Lemmens and his co-authors vow to continue pressing for a credible investigation at the University of Minnesota. They write, “We will persist with our efforts to see a transparent, independent investigation of the type we and so many others have been demanding. The members of the University of Minnesota community—including especially the patients treated and studied at your medical facilities—deserve no less.”
Trudo Lemmens’ latest blog post provides additional information concerning their request that President Kaler and the University of Minnesota Faculty Senate establish a legitimate independent investigation that examines the Markingson case, explores whether comparable cases exist, addresses both “past and present research practices, procedures, and guidelines”, and looks into the university’s response “when research involving human subjects goes wrong.”
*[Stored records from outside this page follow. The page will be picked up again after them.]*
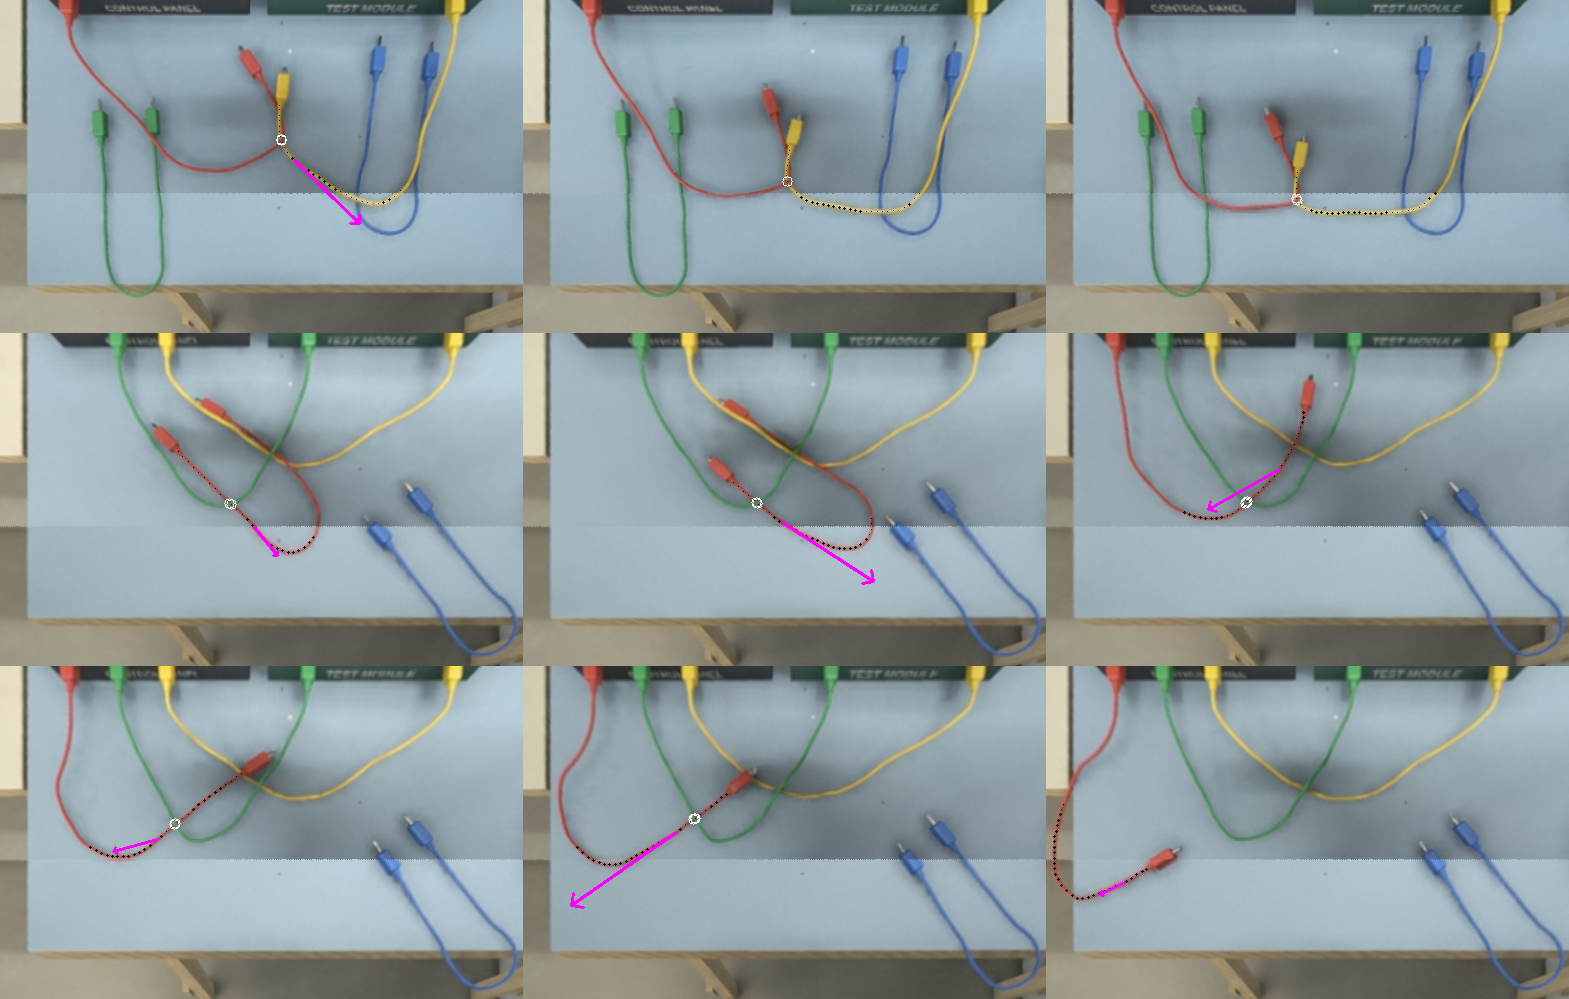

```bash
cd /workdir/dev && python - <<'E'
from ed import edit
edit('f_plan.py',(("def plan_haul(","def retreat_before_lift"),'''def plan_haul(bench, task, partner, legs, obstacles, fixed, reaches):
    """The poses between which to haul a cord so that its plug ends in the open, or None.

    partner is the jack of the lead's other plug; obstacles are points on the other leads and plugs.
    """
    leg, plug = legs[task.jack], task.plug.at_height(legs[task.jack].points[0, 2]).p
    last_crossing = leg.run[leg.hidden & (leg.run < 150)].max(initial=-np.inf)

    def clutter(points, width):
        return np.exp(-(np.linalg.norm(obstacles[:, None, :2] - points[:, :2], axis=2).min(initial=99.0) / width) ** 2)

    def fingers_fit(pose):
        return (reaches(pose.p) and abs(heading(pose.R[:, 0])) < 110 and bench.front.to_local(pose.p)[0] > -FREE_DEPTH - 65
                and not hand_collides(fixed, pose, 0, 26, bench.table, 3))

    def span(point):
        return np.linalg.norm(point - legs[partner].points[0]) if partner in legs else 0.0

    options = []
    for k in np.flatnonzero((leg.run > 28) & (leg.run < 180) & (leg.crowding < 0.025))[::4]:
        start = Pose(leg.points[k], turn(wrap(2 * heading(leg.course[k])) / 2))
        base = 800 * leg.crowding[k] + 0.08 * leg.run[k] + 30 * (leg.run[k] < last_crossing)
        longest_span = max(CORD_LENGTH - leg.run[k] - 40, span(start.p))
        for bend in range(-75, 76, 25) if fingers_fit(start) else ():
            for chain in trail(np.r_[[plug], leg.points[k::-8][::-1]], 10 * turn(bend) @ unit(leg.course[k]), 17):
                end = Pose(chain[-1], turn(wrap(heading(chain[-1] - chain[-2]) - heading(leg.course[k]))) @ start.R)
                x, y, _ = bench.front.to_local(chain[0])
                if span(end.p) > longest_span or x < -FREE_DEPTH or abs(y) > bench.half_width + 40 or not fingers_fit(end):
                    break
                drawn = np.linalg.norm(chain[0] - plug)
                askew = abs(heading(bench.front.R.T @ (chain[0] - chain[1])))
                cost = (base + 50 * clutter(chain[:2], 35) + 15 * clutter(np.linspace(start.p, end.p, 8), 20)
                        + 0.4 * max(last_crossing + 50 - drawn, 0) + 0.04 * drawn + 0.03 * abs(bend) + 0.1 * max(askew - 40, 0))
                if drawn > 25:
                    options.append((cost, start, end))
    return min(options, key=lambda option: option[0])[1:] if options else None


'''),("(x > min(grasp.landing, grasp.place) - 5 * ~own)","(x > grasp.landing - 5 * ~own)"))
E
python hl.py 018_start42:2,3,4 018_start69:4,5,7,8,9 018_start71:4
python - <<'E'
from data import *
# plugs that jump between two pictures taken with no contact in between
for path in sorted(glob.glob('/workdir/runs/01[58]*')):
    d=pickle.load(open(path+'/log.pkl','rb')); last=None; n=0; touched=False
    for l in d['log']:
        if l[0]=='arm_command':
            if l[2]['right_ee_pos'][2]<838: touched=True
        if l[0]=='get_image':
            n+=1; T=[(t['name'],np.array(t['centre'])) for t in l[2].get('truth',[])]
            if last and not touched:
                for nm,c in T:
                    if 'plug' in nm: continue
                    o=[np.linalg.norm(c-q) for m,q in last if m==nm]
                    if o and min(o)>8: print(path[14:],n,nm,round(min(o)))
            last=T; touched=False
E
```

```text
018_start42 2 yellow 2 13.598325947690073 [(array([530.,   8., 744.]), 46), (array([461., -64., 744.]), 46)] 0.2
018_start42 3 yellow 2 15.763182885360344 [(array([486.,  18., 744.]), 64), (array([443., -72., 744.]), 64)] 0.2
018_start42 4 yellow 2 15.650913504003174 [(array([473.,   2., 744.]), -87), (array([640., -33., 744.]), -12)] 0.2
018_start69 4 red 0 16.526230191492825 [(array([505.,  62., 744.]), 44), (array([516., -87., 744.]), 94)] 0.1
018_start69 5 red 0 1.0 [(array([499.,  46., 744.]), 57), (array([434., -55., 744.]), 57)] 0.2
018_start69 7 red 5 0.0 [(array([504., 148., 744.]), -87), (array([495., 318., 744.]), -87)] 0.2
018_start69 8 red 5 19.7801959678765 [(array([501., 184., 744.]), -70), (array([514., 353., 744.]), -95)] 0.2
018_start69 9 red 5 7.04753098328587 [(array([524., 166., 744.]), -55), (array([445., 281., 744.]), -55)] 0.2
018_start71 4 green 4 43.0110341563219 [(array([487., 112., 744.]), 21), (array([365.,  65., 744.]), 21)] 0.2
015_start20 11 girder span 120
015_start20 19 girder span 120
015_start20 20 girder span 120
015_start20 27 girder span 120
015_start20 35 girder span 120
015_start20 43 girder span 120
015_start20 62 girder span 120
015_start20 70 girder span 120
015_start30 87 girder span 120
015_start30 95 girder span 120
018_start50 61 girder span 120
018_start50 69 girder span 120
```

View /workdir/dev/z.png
Individuals living near the Twin Cities campus are welcome to attend a panel session tomorrow afternoon at 12:15pm. The event, “When Research Subjects Die: The Case of Dan Markingson”, will be held in Moos 2-520.
Concerned citizens are also invited to ask donors to stop funding the University of Minnesota unless senior university administrators take action to protect vulnerable psychiatric research subjects.
There is also a call-in campaign in progress. Please consider contacting Governor Mark Dayton and Richard Beeson, Chair of the University of Minnesota Board of Regents, and urging them to establish an investigation of the death of Dan Markingson and related allegations of psychiatric research misconduct.
Universities are supposed to investigate allegations of research misconduct without citizens having to engage in such grassroots efforts but senior university officials have repeatedly failed to do the right thing. They must be held to account. If university administrators refuse to fulfill their obligation to protect vulnerable research subjects then someone outside the University of Minnesota must act.